# NumPy argmax()

The `argmax()` method returns the index of the largest element of an array.

### Example

``````import numpy as np
array1 = np.array([10, 12, 14, 11, 5])

# return index of largest element (14)
maxIndex= np.argmax(array1)

print(maxIndex)

# Output: 2``````

## argmax() Syntax

The syntax of `argmax()` is:

``numpy.argmax(array, axis = None, out = None, keepdims = <no value>)``

## argmax() Arguments

The `argmax()` method takes four arguments:

• `array` - input array
• `axis` (optional) - axis along which index is returned (`int`)
• `out` (optional) - array to store the output
• `keepdims` (optional) - whether to preserve the input array's dimension (`bool`)

## argmax() Return Value

The `argmax()` method returns the index of the largest element.

## Example 1: argmax() With String

The `argmax()` method with an array of `string` or `char` returns the index of the largest element based on ASCII value.

``````import numpy as np

array = np.array(['A', 'B', 'G', 'D', 'C'])

# return index of max element 'G'
maxIndex = np.argmax(array)

print(maxIndex)``````

Output

`2`

## Example 2: argmax() With 2D Array

The `axis` argument defines how we can handle the index of the largest element in a 2D array.

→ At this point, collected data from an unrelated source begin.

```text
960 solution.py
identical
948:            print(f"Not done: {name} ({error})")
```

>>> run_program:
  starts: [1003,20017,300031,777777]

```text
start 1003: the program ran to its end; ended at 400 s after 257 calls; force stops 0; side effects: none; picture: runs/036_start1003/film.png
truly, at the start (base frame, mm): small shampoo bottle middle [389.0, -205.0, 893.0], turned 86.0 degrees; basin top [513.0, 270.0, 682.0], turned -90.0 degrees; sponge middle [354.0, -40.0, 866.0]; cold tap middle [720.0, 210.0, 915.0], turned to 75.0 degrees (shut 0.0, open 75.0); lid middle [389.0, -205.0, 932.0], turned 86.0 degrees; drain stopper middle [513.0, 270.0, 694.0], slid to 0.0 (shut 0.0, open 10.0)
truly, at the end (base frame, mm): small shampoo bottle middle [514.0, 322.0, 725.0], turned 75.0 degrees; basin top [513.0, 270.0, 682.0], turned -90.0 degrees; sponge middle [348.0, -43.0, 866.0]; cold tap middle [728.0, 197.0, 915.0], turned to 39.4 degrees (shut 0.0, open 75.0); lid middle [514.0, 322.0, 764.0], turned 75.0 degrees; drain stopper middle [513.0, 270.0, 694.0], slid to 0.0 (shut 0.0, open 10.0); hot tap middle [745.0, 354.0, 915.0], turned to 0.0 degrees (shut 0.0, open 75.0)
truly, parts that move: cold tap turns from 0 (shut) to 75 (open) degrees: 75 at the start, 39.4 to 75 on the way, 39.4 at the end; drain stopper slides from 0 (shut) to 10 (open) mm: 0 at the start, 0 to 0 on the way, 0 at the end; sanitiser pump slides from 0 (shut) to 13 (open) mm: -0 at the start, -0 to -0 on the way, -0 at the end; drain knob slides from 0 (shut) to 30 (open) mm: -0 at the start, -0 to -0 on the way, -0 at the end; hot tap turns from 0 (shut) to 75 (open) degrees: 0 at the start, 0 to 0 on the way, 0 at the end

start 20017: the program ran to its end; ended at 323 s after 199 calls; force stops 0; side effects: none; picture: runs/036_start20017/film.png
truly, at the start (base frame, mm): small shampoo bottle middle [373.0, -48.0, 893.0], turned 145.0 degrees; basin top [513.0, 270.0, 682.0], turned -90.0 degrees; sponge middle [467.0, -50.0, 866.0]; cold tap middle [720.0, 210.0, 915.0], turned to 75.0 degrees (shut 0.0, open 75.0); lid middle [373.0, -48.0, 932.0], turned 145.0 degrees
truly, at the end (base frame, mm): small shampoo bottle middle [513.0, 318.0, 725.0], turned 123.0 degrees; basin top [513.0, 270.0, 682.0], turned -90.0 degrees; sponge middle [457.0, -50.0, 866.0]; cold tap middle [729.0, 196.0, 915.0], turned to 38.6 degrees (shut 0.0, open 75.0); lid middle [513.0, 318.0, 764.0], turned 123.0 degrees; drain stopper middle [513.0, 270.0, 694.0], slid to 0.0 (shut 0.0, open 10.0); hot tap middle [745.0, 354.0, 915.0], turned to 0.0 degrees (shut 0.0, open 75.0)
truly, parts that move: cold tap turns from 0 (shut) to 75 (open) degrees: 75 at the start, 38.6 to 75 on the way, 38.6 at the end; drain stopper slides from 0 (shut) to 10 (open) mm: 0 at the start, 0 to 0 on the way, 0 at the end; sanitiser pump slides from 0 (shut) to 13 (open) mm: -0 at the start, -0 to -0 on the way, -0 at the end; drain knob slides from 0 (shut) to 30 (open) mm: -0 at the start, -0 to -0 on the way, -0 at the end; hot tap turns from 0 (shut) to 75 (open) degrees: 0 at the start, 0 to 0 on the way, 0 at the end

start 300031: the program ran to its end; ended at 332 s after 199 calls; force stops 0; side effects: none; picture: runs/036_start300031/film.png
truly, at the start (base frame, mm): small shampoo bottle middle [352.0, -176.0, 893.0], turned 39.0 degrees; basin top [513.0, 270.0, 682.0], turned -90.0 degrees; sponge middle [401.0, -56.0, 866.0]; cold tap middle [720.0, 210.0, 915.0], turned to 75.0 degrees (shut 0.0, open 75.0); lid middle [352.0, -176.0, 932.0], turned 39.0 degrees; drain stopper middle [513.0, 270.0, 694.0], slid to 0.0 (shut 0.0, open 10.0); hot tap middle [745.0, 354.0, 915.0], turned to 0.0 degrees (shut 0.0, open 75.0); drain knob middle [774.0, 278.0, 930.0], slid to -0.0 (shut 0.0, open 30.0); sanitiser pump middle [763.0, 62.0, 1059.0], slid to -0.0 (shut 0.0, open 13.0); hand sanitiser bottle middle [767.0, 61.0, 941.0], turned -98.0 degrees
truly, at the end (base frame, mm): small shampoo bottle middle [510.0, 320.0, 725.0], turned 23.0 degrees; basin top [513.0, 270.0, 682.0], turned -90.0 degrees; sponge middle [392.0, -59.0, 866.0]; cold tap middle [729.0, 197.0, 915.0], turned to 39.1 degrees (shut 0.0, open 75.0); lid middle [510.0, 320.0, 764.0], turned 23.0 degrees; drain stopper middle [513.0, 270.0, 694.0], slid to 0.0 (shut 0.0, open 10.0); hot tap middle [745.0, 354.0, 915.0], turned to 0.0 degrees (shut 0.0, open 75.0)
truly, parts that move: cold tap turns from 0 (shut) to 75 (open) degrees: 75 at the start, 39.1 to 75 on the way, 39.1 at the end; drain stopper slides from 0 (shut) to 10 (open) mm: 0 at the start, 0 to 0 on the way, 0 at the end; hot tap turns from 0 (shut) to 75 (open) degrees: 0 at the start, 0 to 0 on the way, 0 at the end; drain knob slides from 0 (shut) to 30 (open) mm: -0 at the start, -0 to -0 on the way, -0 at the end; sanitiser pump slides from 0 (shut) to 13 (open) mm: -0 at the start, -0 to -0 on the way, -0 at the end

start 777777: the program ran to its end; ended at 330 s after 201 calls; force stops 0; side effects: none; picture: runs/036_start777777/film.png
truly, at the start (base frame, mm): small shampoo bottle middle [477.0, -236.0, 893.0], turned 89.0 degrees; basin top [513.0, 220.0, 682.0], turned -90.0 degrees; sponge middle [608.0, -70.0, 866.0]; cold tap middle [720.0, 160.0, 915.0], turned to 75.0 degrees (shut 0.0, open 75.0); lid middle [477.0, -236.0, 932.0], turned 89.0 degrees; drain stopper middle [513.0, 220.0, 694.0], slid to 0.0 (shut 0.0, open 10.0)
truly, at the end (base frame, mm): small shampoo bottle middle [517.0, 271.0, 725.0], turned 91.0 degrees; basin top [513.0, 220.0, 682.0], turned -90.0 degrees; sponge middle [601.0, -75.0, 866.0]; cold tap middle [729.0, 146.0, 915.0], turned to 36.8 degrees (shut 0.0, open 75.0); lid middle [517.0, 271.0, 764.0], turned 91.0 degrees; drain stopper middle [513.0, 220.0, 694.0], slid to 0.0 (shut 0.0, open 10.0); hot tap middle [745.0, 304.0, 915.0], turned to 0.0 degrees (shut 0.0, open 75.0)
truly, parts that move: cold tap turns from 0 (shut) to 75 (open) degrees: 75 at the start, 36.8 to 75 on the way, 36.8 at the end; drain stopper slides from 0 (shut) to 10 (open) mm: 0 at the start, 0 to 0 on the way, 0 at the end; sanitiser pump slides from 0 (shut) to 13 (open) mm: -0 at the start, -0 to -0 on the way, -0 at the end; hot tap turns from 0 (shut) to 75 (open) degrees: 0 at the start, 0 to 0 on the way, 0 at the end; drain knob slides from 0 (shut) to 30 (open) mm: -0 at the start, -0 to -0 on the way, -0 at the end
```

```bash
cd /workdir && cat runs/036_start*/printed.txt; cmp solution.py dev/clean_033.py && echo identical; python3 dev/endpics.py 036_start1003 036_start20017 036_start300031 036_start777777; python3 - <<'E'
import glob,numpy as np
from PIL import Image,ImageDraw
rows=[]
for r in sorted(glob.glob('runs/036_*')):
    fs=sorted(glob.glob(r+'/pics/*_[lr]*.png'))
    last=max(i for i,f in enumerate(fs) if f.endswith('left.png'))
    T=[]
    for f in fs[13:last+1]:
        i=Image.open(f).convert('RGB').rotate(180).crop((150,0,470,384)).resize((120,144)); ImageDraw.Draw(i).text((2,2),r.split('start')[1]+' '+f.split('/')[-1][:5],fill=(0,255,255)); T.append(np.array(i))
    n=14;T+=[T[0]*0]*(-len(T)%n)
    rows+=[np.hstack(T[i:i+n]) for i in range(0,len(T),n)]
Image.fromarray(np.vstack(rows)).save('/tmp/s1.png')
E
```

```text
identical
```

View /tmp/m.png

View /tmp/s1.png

• If `axis` = `None`, the array is flattened and the index of the flattened array is returned.
• If `axis` = 0, the index of the largest element in each column is returned.
• If `axis` = 1, the index of the largest element in each row is returned.
``````import numpy as np

array = np.array([[10, 17, 25], [15, 11, 22]])

# return the index of the largest element of the flattened array
maxIndex = np.argmax(array)

print('Index of the largest element in the flattened array: ', maxIndex)

# return the index of the largest element in each column
maxIndex = np.argmax(array, axis = 0)

print('Index of the largest element in each row (axis 0): ', maxIndex)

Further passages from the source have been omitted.